A time series is a sequence of values observed over time and arranged in chronological order [25]. A seismic trace is in a natural time series. Based on this inception, recurrent neural networks (RNNs) [26] are used for seismic inversion to model time-related information among seismic traces and elastic parameters. RNNs have a feedback loop that allows retaining memory and incorporating temporal information. For RNN models, there can potentially be gradient disappearance or gradient explosion. On this point, long short-term memory (LSTM) [27] and gated recurrent unit networks (GRUs) [28] are proposed to mitigate the drawbacks of RNNs. They have been successfully implemented for seismic inversion [29,30]. Gao [31] utilized a single-layer LSTM and one fully connected layer to model the correlation between seismic data and the large-scale density parameter. Guo [32] introduced a bidirectional LSTM (BiLSTM) layer into CNN for P-impedance inversion. On the other hand, GRU demonstrated superiority over LSTM due to fewer parameters and faster convergence. Alfarraj [33] employed a stack of three layers of bidirectional GRU (BiGRU) in the timing module to extract low-frequency information from seismic data and ensure smooth network output. Wang [34] proposed a deep convolutional GRU (DCGRU) architecture that combines CNN and GRU. The CNN component is responsible for precisely identifying and preserving the complex relationship between S-wave velocity and seismic data, while the GRU component extracts critical temporal characteristics of data.
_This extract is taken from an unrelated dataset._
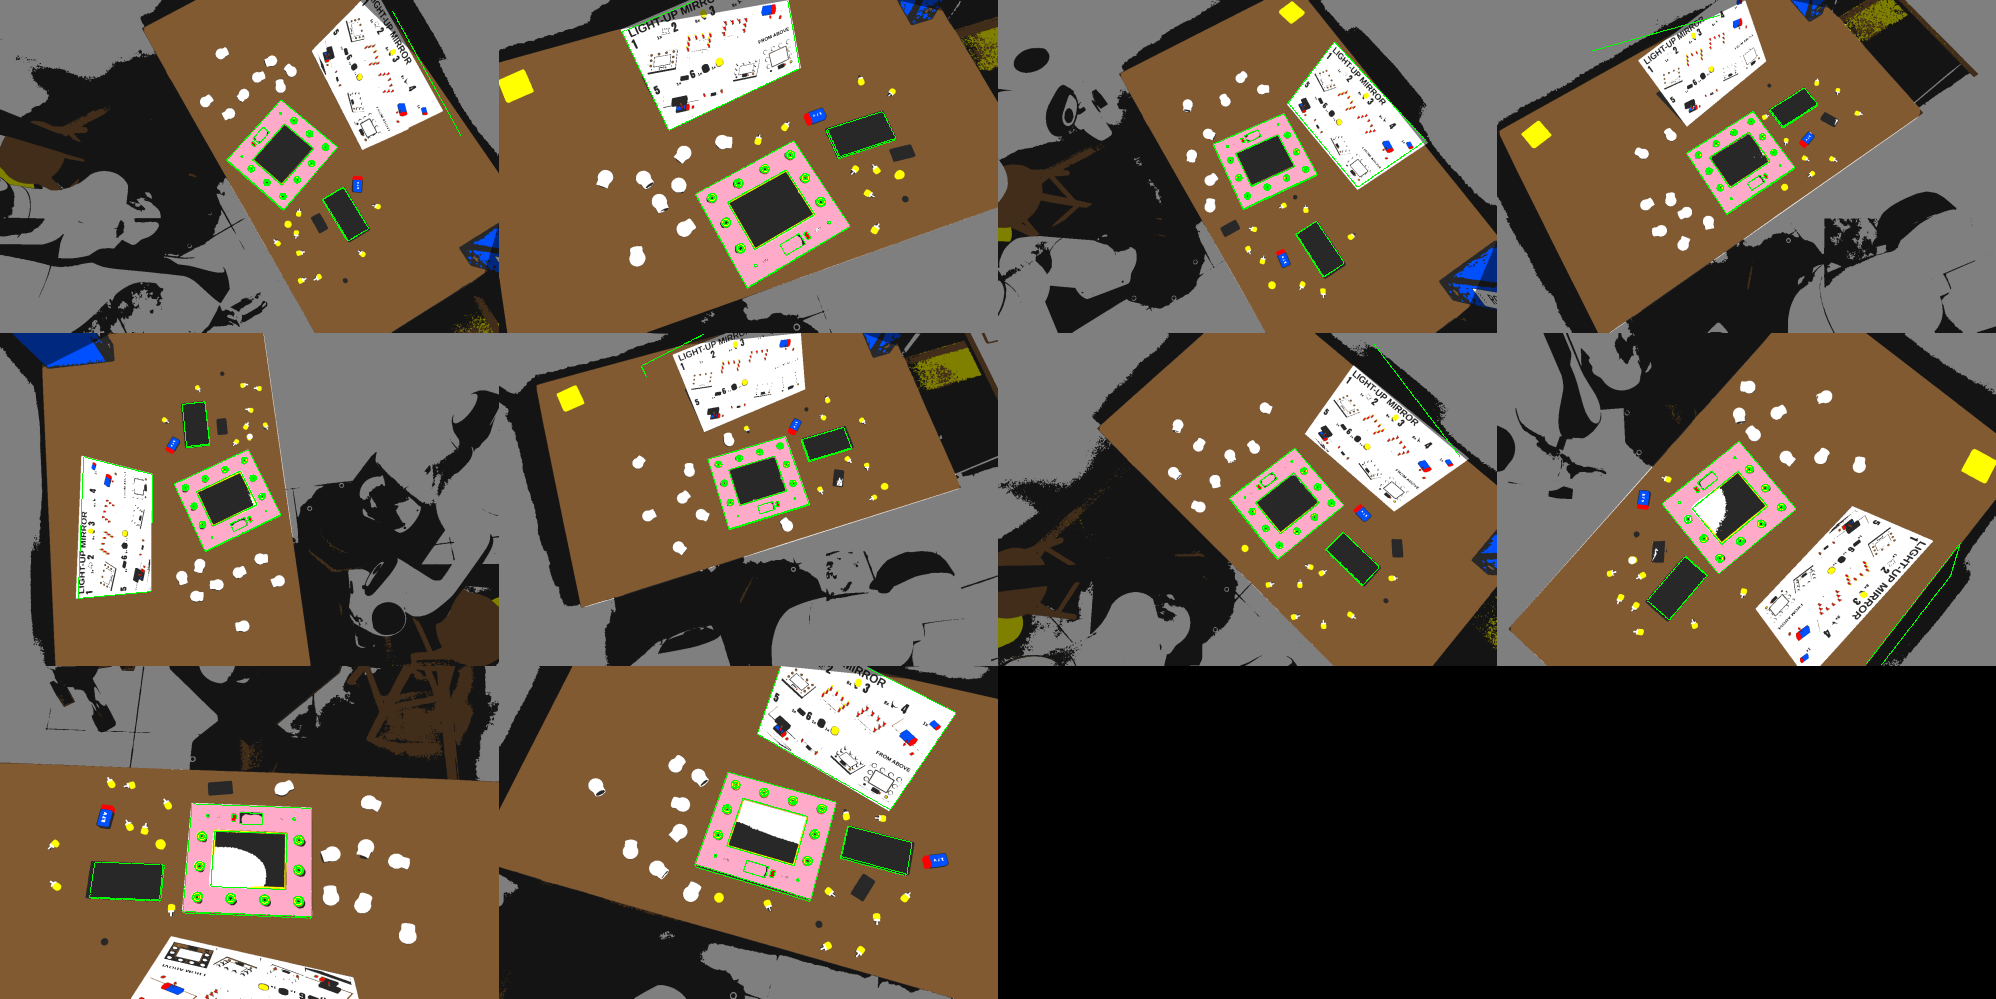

However, seismic inversion still faces two challenges. The first is the time-intensive process of inverting multiple elastic parameters individually. The second pertains to the limited labeled data available in supervised learning approaches, which can potentially result in network overfitting. Multi-task learning has been successful in various domains, including natural language processing [35], speech recognition [36], and computer vision [37]. Multi-task learning aims to empower the network to concurrently learn multiple tasks, enhance the generalization ability by leveraging diverse data from each task to extract more reliable features [38], improve the performances of individual tasks, and mitigate overfitting. Due to the interconnection between seismic data and elastic parameters [39], it is advantageous to integrate multi-task learning into the multi-parameter inversion of seismic data [40,41,42,43,44]. In the multi-task network, multiple tasks utilize a shared representation simultaneously. There are two common approaches used for sharing parameters of hidden layers in multi-task learning [45]. The first approach is hard parameter sharing, where hidden layers are shared among all tasks while individual task-specific output layers are retained. The second approach is soft parameter sharing, where different tasks operate with independent models and parameters, but constraints are imposed on the model parameters across tasks. In this work, our multi-tasking model utilizes hard parameter sharing.

In addition, the results of traditional 1D trace-by-trace inversion methods often have lateral geological artifact [46]. The stable inversion results are difficult to guarantee and can easily be affected by noise. In this work, we leverage the structural information between adjacent seismic traces by converting multi-trace seismic data to single-trace elastic parameters during elastic parameter inversion.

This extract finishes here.